C’est sur l’île de Bali que j’ai eu un véritable coup de foudre pour ce petit déjeuner traditionnel indonésien. Végétalien et sans gluten, le pouding au riz noir se prépare en un tournemain à partir de seulement quatre ingrédients: une fois que le riz noir (aussi surnommé « riz interdit » parce qu’il était autrefois réservé aux empereurs) a été cuit longuement dans de l’eau, on y ajoute simplement du lait de coco non sucré, du sucre de palme et un peu de sel avant de chauffer le tout pour 30 minutes supplémentaires afin d’obtenir une consistance épaisse, mais tendre. (Pssst! Saviez-vous que la coloration plutôt foncée et violacée du riz noir provient des pigments naturels des anthocyanidines, de puissants antioxydants ? Une raison de plus de recréer la recette chez soi !)  

  • Le nasi goreng

Le nasi goreng, un terme signifiant « riz frit » en indonésien, peut être considéré comme le plat national par excellence et comme on l’observe souvent avec ce genre de mets : il existe autant de versions que le pays compte de familles ! Toutefois, certains ingrédients sont à inclure absolument pour faire honneur à la tradition, tels que le kecap manis (sauce soya sucrée typique), le belacan ou le terasi (pâte de crevettes pour la saveur umami), les échalotes et l’ail. Les variantes se distinguent par leur composition en viande, en légumes et en œufs, mais toutes sont surtout consommées au petit déjeuner. Un régal !

  • Le durian

Surnommé le roi des fruits, le durian ne laisse personne indifférent : on aime ou on déteste. La raison principale ? Son odeur ! À l’intérieur de son écorce épineuse de la taille d’une grosse courge, on retrouve des quartiers de chair jaune et crémeuse dont les effluves sont souvent comparés à ceux du fromage ou de la sauce aux oignons.
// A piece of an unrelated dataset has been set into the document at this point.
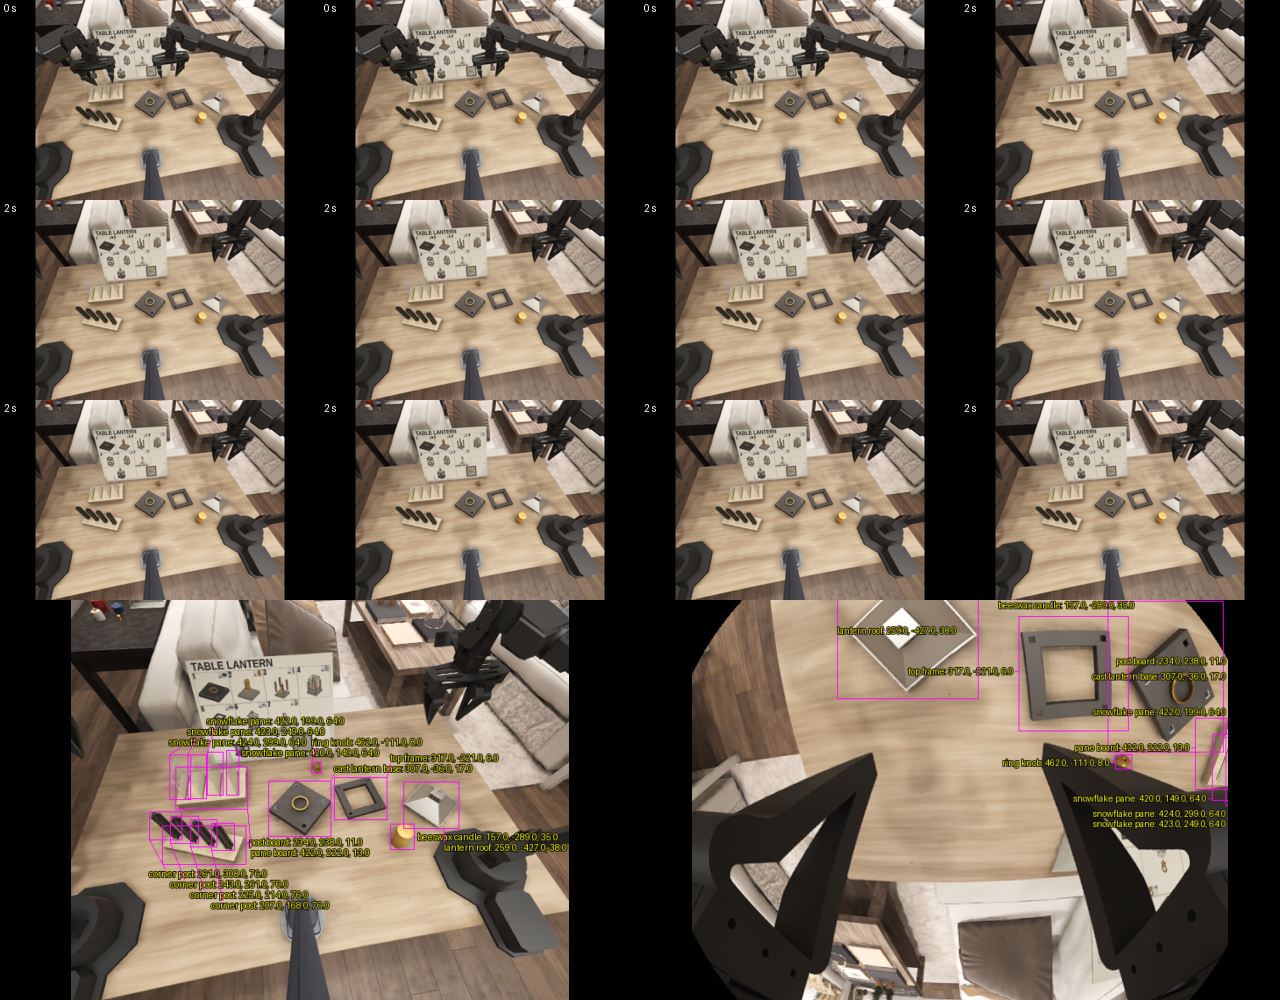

Pour cette raison, cet aliment est d’ailleurs interdit dans plusieurs hôtels et transports publics ! Quant à son goût, il s’apparente à celui des amandes et s’intensifie avec le temps. Il faut cependant être prudent lors de l’ingestion de ce fruit très apprécié par les locaux pour sa richesse et ses soi-disant vertus aphrodisiaques : il vaut mieux éviter de le consommer avec de l’alcool, puisque sa haute teneur en soufre est susceptible d’inhiber l’enzyme ALDH, soit la plus grande défense du foie contre les sous-produits toxiques de l’alcool.  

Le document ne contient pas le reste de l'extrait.